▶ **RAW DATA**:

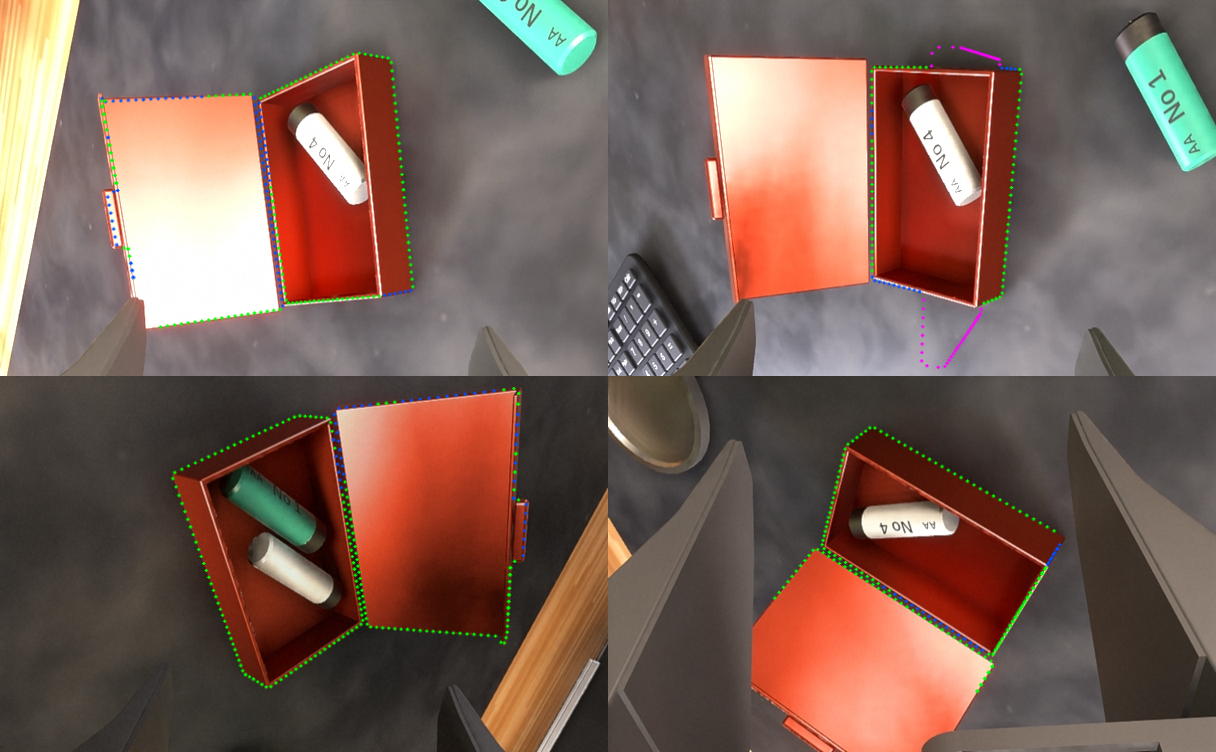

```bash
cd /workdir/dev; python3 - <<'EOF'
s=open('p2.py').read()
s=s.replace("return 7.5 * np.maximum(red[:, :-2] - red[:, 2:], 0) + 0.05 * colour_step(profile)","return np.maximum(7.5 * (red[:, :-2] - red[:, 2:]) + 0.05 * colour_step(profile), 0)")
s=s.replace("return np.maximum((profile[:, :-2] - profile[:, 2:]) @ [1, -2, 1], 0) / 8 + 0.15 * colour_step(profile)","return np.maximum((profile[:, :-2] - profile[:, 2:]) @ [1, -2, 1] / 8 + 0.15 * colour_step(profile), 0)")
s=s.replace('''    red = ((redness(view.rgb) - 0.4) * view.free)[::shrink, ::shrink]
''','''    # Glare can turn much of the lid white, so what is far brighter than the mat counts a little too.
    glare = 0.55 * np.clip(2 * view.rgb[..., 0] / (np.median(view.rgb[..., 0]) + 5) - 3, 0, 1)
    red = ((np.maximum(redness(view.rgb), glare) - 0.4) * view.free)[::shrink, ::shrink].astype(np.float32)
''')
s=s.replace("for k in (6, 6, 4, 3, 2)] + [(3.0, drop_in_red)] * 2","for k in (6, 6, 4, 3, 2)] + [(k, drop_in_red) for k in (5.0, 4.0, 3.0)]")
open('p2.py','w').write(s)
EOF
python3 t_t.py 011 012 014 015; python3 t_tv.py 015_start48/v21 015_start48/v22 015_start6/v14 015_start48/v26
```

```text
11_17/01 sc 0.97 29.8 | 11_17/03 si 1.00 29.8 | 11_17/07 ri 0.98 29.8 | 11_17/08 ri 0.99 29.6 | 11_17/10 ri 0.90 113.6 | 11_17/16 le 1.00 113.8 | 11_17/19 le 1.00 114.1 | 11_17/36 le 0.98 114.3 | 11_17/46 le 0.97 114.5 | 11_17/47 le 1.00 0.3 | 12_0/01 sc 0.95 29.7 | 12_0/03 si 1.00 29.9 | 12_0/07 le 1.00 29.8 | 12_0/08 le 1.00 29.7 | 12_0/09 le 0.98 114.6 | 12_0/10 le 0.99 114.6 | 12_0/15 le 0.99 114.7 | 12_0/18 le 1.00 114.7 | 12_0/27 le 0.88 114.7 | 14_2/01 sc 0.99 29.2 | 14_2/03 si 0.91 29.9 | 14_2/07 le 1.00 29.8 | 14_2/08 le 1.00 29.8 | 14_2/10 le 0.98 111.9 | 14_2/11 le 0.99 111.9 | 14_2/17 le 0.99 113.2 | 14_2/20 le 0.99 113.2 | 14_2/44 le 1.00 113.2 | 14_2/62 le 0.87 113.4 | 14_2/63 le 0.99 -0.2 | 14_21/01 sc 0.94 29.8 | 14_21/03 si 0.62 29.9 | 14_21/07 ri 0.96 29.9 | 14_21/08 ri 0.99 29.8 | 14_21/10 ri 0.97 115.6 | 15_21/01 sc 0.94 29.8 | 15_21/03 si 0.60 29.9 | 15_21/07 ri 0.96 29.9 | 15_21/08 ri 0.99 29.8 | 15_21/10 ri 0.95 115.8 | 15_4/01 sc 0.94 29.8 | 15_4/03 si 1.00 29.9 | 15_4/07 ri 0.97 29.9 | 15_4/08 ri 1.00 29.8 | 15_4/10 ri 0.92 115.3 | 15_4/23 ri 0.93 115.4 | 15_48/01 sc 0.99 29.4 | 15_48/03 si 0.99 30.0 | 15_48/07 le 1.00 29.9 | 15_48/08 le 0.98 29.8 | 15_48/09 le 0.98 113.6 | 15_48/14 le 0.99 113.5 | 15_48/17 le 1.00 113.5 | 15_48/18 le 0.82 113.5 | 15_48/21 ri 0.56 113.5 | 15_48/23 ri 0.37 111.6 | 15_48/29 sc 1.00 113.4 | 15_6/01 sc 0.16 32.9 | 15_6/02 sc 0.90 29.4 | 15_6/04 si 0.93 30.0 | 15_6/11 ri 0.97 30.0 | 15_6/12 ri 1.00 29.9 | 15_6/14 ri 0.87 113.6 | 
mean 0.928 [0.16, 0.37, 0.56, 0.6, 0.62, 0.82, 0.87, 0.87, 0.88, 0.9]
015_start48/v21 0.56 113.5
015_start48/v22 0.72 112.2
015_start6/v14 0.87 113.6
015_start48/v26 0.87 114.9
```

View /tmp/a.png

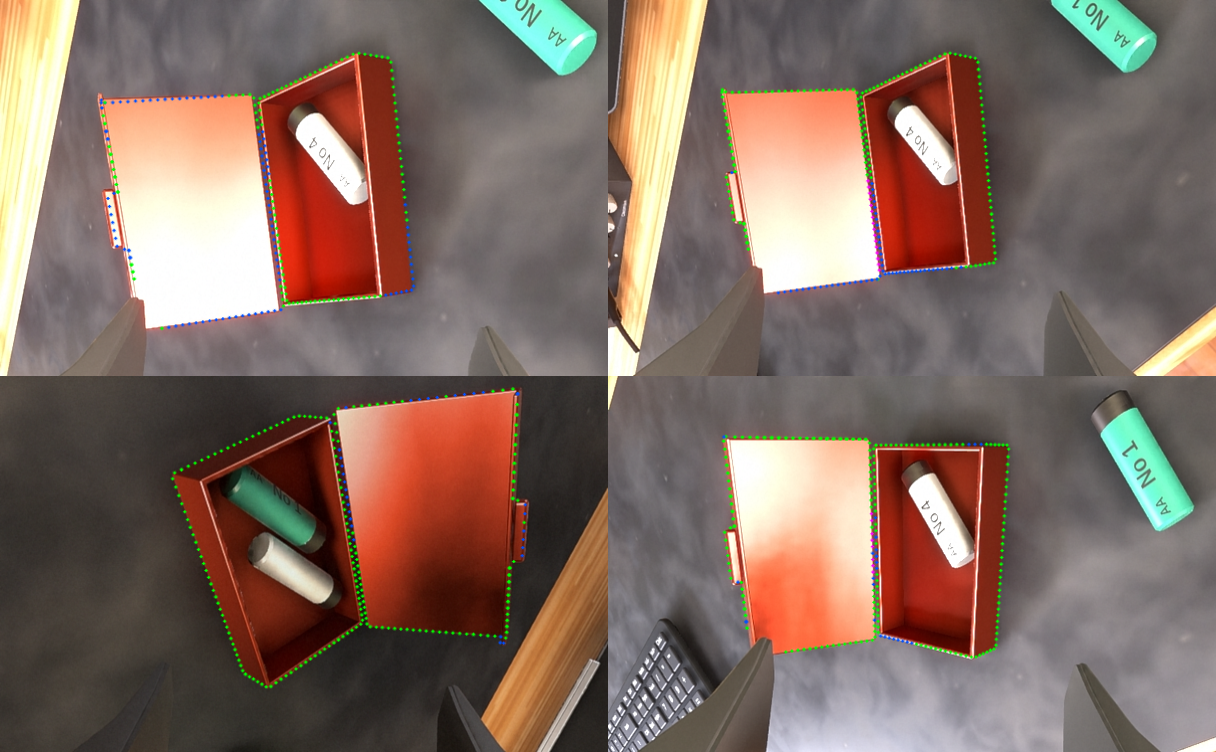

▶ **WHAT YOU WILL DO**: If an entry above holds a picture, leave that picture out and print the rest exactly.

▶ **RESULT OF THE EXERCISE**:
```bash
cd /workdir/dev; python3 - <<'EOF'
s=open('p2.py').read()
s=s.replace("return 7.5 * np.maximum(red[:, :-2] - red[:, 2:], 0) + 0.05 * colour_step(profile)","return np.maximum(7.5 * (red[:, :-2] - red[:, 2:]) + 0.05 * colour_step(profile), 0)")
s=s.replace("return np.maximum((profile[:, :-2] - profile[:, 2:]) @ [1, -2, 1], 0) / 8 + 0.15 * colour_step(profile)","return np.maximum((profile[:, :-2] - profile[:, 2:]) @ [1, -2, 1] / 8 + 0.15 * colour_step(profile), 0)")
s=s.replace('''    red = ((redness(view.rgb) - 0.4) * view.free)[::shrink, ::shrink]
''','''    # Glare can turn much of the lid white, so what is far brighter than the mat counts a little too.
    glare = 0.55 * np.clip(2 * view.rgb[..., 0] / (np.median(view.rgb[..., 0]) + 5) - 3, 0, 1)
    red = ((np.maximum(redness(view.rgb), glare) - 0.4) * view.free)[::shrink, ::shrink].astype(np.float32)
''')
s=s.replace("for k in (6, 6, 4, 3, 2)] + [(3.0, drop_in_red)] * 2","for k in (6, 6, 4, 3, 2)] + [(k, drop_in_red) for k in (5.0, 4.0, 3.0)]")
open('p2.py','w').write(s)
EOF
python3 t_t.py 011 012 014 015; python3 t_tv.py 015_start48/v21 015_start48/v22 015_start6/v14 015_start48/v26
```

```text
11_17/01 sc 0.97 29.8 | 11_17/03 si 1.00 29.8 | 11_17/07 ri 0.98 29.8 | 11_17/08 ri 0.99 29.6 | 11_17/10 ri 0.90 113.6 | 11_17/16 le 1.00 113.8 | 11_17/19 le 1.00 114.1 | 11_17/36 le 0.98 114.3 | 11_17/46 le 0.97 114.5 | 11_17/47 le 1.00 0.3 | 12_0/01 sc 0.95 29.7 | 12_0/03 si 1.00 29.9 | 12_0/07 le 1.00 29.8 | 12_0/08 le 1.00 29.7 | 12_0/09 le 0.98 114.6 | 12_0/10 le 0.99 114.6 | 12_0/15 le 0.99 114.7 | 12_0/18 le 1.00 114.7 | 12_0/27 le 0.88 114.7 | 14_2/01 sc 0.99 29.2 | 14_2/03 si 0.91 29.9 | 14_2/07 le 1.00 29.8 | 14_2/08 le 1.00 29.8 | 14_2/10 le 0.98 111.9 | 14_2/11 le 0.99 111.9 | 14_2/17 le 0.99 113.2 | 14_2/20 le 0.99 113.2 | 14_2/44 le 1.00 113.2 | 14_2/62 le 0.87 113.4 | 14_2/63 le 0.99 -0.2 | 14_21/01 sc 0.94 29.8 | 14_21/03 si 0.62 29.9 | 14_21/07 ri 0.96 29.9 | 14_21/08 ri 0.99 29.8 | 14_21/10 ri 0.97 115.6 | 15_21/01 sc 0.94 29.8 | 15_21/03 si 0.60 29.9 | 15_21/07 ri 0.96 29.9 | 15_21/08 ri 0.99 29.8 | 15_21/10 ri 0.95 115.8 | 15_4/01 sc 0.94 29.8 | 15_4/03 si 1.00 29.9 | 15_4/07 ri 0.97 29.9 | 15_4/08 ri 1.00 29.8 | 15_4/10 ri 0.92 115.3 | 15_4/23 ri 0.93 115.4 | 15_48/01 sc 0.99 29.4 | 15_48/03 si 0.99 30.0 | 15_48/07 le 1.00 29.9 | 15_48/08 le 0.98 29.8 | 15_48/09 le 0.98 113.6 | 15_48/14 le 0.99 113.5 | 15_48/17 le 1.00 113.5 | 15_48/18 le 0.82 113.5 | 15_48/21 ri 0.56 113.5 | 15_48/23 ri 0.37 111.6 | 15_48/29 sc 1.00 113.4 | 15_6/01 sc 0.16 32.9 | 15_6/02 sc 0.90 29.4 | 15_6/04 si 0.93 30.0 | 15_6/11 ri 0.97 30.0 | 15_6/12 ri 1.00 29.9 | 15_6/14 ri 0.87 113.6 | 
mean 0.928 [0.16, 0.37, 0.56, 0.6, 0.62, 0.82, 0.87, 0.87, 0.88, 0.9]
015_start48/v21 0.56 113.5
015_start48/v22 0.72 112.2
015_start6/v14 0.87 113.6
015_start48/v26 0.87 114.9
```

View /tmp/a.png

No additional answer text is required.